Francois Truffaut, who inaugurated the New Wave theoretically in his 1954 Cahiers du Cinema article, A Certain Tendency in French Cinema, continued to remain a towering genius of the movement until his unexpected death in 1984 at the age of 52. The Cahiers du Cinema intellectuals argued against almost all the postulates of the existing schools of thought in filmmaking. They realised the importance of structuring and composition of the movie prior to the process of editing (mise-en-scene). Maybe that is the reason why many of the New Wave directors went for lengthy shots in their movies.

Remember the famous traffic jam sequence in Godard’s Week End (1967).

Truffaut in his Cahiers article argued that the director must be as independent as

possible. He should not depend much on the screenplay writer or the editor. He is the author of his film. The director is in fact writing a novel or a story using the movie camera. The auteur theory (director as auteur or author) propounded by Truffaut thus influenced filmmakers all over the world and defined cinema essentially as a medium of personal expression.
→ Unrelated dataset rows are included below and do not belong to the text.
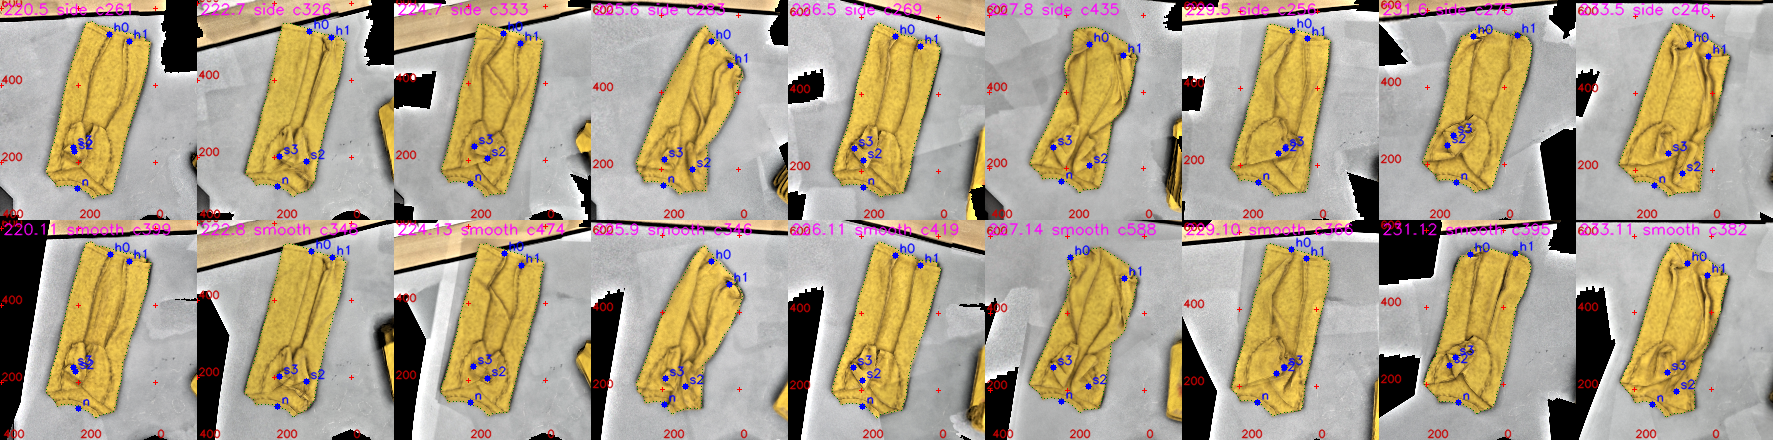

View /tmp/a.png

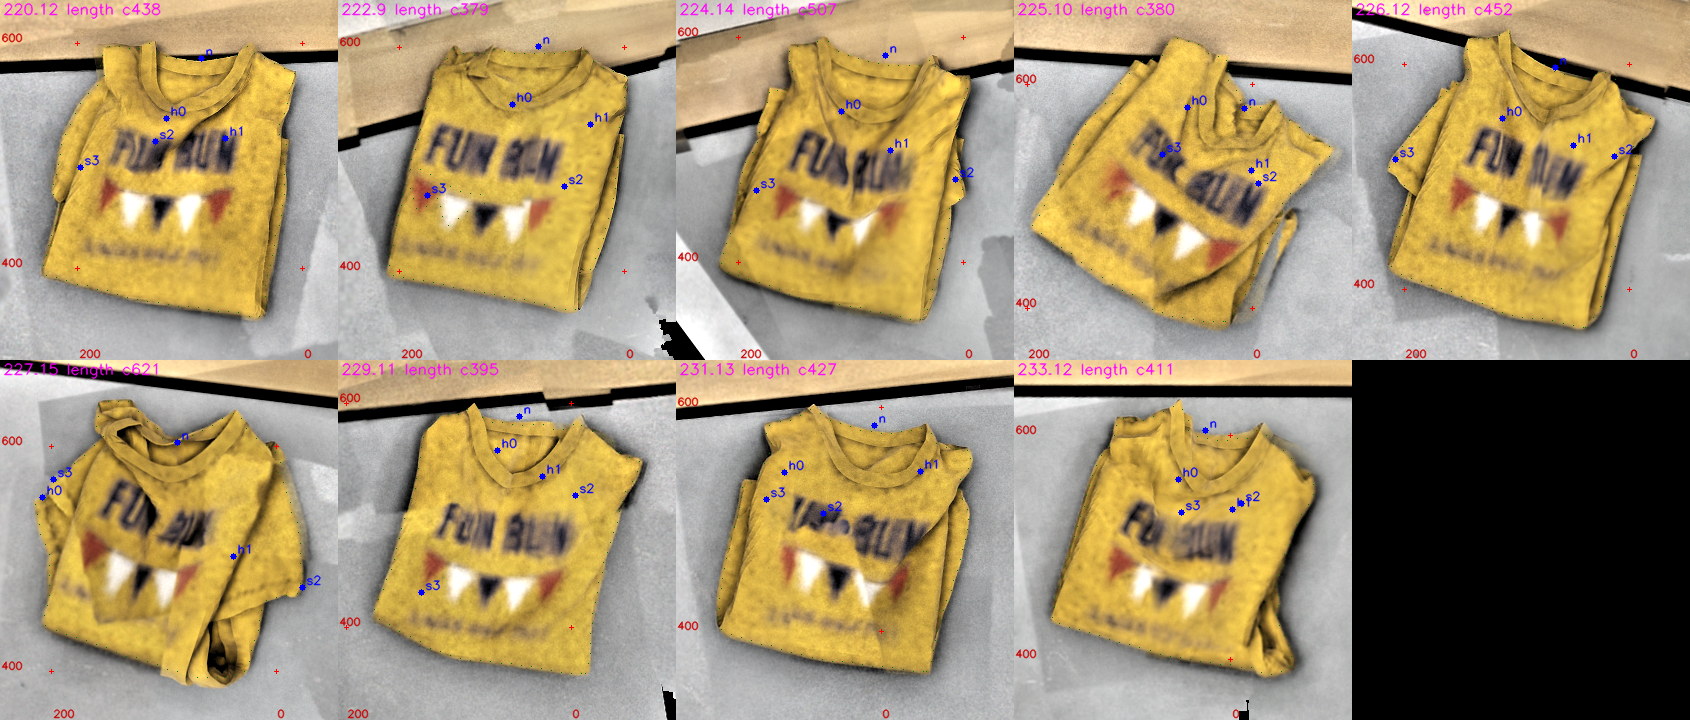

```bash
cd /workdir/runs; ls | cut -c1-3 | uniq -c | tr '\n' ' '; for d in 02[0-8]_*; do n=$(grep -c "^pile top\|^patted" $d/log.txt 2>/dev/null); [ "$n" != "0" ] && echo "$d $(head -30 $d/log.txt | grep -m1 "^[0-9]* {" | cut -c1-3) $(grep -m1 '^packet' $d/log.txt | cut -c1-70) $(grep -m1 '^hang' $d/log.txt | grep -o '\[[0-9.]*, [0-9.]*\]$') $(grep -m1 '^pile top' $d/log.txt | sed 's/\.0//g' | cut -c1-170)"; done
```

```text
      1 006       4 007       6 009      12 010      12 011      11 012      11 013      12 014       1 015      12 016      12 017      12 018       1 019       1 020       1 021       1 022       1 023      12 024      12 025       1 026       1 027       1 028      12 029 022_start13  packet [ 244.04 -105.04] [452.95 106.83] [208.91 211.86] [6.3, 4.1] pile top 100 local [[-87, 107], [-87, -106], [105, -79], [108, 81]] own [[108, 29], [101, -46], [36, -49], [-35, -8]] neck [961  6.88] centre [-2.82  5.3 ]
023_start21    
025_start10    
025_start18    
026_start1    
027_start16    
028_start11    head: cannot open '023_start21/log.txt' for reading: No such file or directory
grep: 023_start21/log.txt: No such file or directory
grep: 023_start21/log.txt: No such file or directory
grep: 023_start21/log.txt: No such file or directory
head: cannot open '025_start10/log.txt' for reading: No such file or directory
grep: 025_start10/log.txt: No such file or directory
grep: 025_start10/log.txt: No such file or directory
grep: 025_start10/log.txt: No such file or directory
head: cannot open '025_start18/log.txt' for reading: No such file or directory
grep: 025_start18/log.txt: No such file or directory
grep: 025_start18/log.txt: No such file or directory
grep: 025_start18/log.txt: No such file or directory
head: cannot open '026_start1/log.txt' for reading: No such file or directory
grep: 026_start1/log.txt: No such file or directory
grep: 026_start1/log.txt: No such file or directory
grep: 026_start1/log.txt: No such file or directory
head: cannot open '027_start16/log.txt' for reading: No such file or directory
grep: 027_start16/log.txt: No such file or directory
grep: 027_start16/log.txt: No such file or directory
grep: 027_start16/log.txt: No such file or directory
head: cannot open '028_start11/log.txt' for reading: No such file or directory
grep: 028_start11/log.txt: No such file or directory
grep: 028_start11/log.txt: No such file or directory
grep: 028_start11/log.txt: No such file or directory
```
The annus mirabilis of New Wave saw the debut of Truffaut as a filmmaker, with his monumental The 400 Blows. Truffaut’s cinematic expression rose to its zenith when he made Day for Night (1973) a movie about the travails of a filmmaker (played by Truffaut himself) towards the end of which he asks the question: “Is the cinema more important than life?” The New Wave has not influenced the Indian cinema or Malayalam cinema in particular. We couldn’t venture beyond the limits of Socialist Realism and Neo Realism, observes C V Balakrishnan, novelist and scenarist.

The nouvelle vague was the result of the insatiable love for cinema of a generation of intellectuals who had to struggle against the bigwigs of mainstream cinema. Still they could succeed and become legends.